Nyaman tanpa iklan. Langganan BisnisPro

AS Serang Iran, Harga Minyak Mentah Bersiap Reli

Harga minyak mentah global diprediksi akan melonjak ketika perdagangan dibuka kembali pekan ini menyusul serangan militer AS terhadap Iran akhir pekan lalu.
Tangki penyimpanan minyak di Midland, Texas, AS, pada hari Kamis, 3 Oktober 2024./Bloomberg-Anthony Prieto
Tangki penyimpanan minyak di Midland, Texas, AS, pada hari Kamis, 3 Oktober 2024./Bloomberg-Anthony Prieto

Bisnis.com, JAKARTA — Harga minyak mentah global diprediksi akan melonjak sebesar US$3 hingga US$5 per barel ketika perdagangan dibuka kembali pekan ini menyusul serangan militer Amerika Serikat terhadap Iran akhir pekan lalu. 

Meski demikian, kenaikan tajam diprediksi baru akan terjadi jika Iran melakukan aksi balasan besar-besaran yang mengganggu pasokan minyak global.

Kepala Analisis Geopolitik di Rystad Energy dan mantan pejabat OPEC Jorge Leon menyebut, lonjakan harga minyak sangat mungkin terjadi.

“Bahkan tanpa aksi balasan langsung, pasar kemungkinan akan memasukkan premi risiko geopolitik yang lebih tinggi ke dalam harga minyak," ujarnya dikutip dari Reuters, Senin (23/6/2025).

Analis SEB Ole Hvalbye menyebut patokan minyak global Brent bisa naik US$3 hingga US$5 per barel saat pasar dibuka.
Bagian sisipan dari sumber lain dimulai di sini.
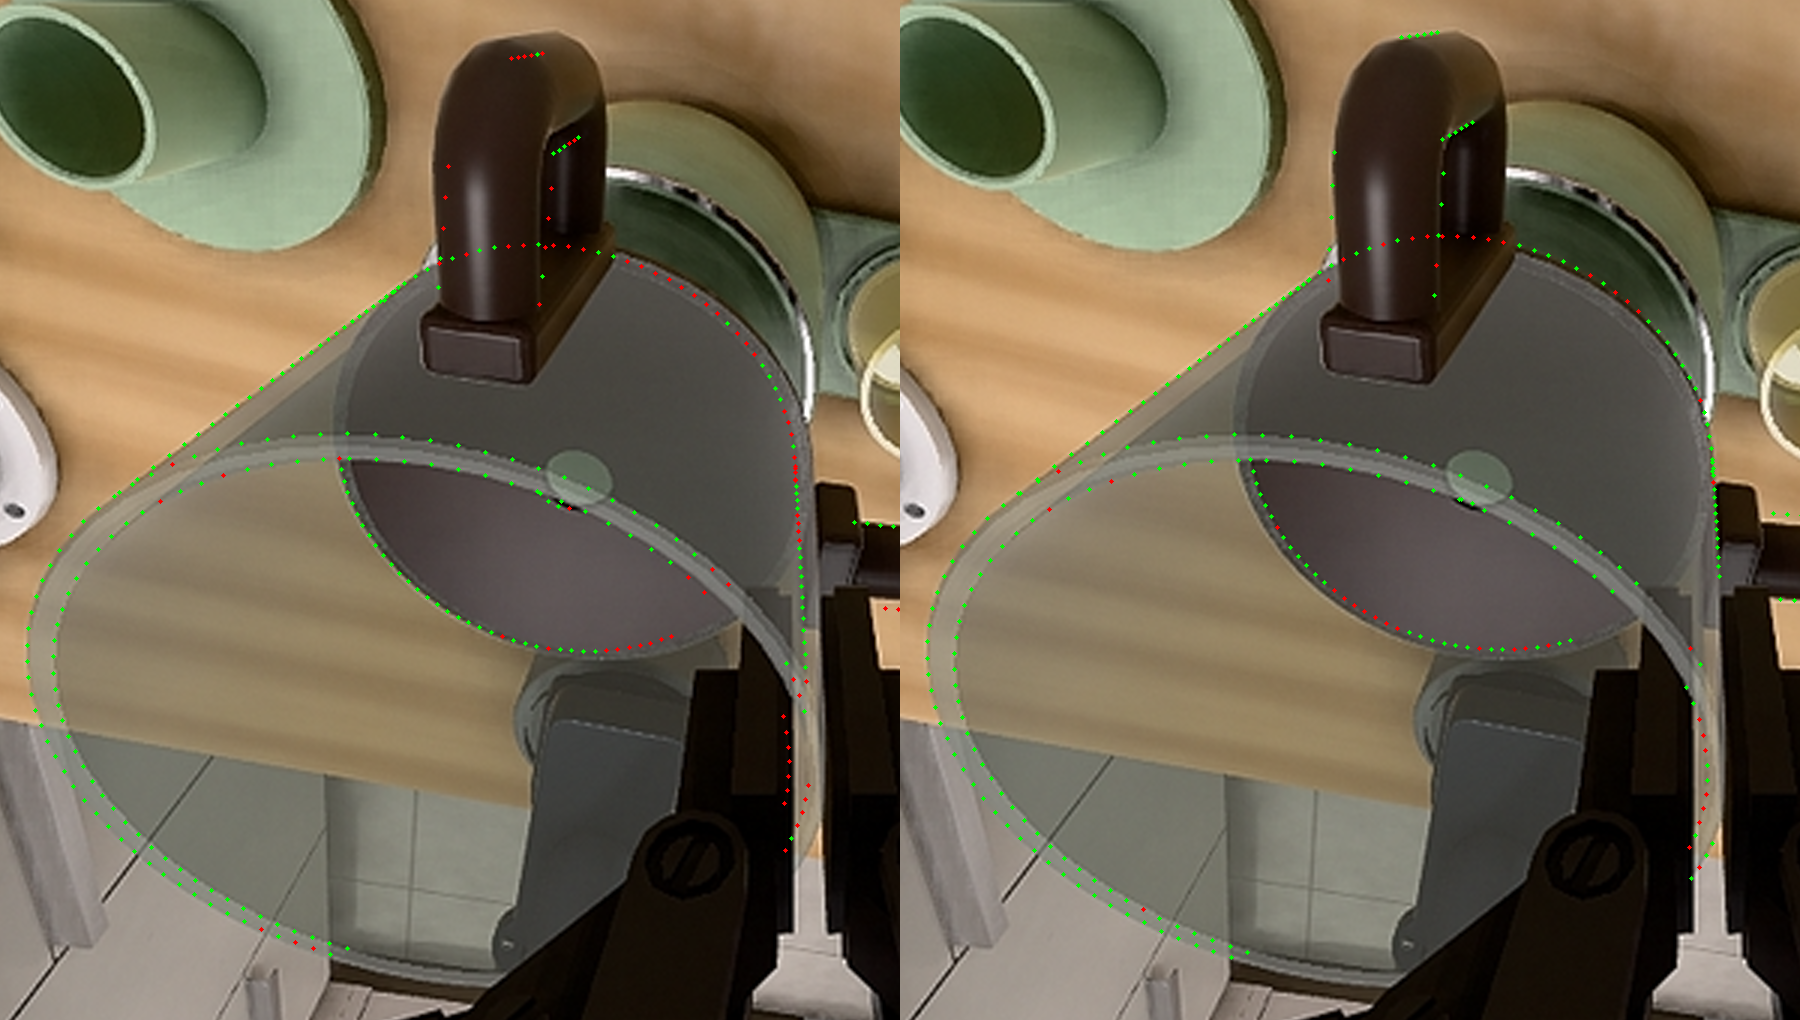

Pada penutupan perdagangan Jumat lalu, Brent tercatat di level US$77,01 per barel, sementara West Texas Intermediate (WTI) berada di US$73,84.

Analis Saxo Bank, Ole Hansen, memperkirakan minyak mentah dapat dibuka US$4 hingga US$5 lebih tinggi, dengan potensi aksi ambil untung dari pelaku pasar yang sebelumnya membuka posisi beli.

Pada Jumat pekan lalu, harga minyak sempat melemah setelah AS menjatuhkan sanksi baru terhadap entitas yang berkaitan dengan Iran, termasuk dua perusahaan yang berbasis di Hong Kong, serta sanksi terkait kontra-terorisme, menurut pemberitahuan di situs Departemen Keuangan AS.

Sejak konflik dimulai pada 13 Juni 2025, harga Brent tercatat sudah naik 11%, sedangkan WTI menguat sekitar 10%. Ketegangan bermula saat Israel menggempur fasilitas nuklir Iran dan Iran merespons dengan meluncurkan rudal ke sejumlah bangunan di Tel Aviv.

Namun, hingga kini, ketersediaan pasokan yang stabil dan kapasitas produksi cadangan dari anggota OPEC lainnya masih membatasi lonjakan harga minyak lebih lanjut. Analis UBS, Giovanni Staunovo, menilai premi risiko biasanya akan menyusut jika tidak terjadi gangguan pasokan.

"Arah harga minyak selanjutnya akan sangat bergantung pada apakah terjadi gangguan pasokan—yang kemungkinan besar mendorong harga lebih tinggi—atau justru ada deeskalasi konflik yang menurunkan premi risiko," kata Staunovo.

Presiden AS Donald Trump menyatakan bahwa pihaknya telah meluluhlantakkan situs nuklir utama milik Iran dalam serangan yang dilakukan semalam. Langkah ini menjadi bentuk eskalasi terbaru dari konflik di Timur Tengah, dengan AS bergabung dalam serangan militer Israel, sementara Teheran bersumpah untuk membela diri. Iran merupakan produsen minyak mentah terbesar ketiga di OPEC.

Seorang anggota parlemen senior Iran pada 19 Juni lalu mengatakan negaranya dapat menutup Selat Hormuz sebagai bentuk perlawanan terhadap musuhnya. 

Namun, anggota parlemen lainnya menyebut hal itu hanya akan dilakukan jika kepentingan vital Iran benar-benar terancam. Adapun, Sekitar 20% dari konsumsi minyak dunia melewati jalur strategis tersebut.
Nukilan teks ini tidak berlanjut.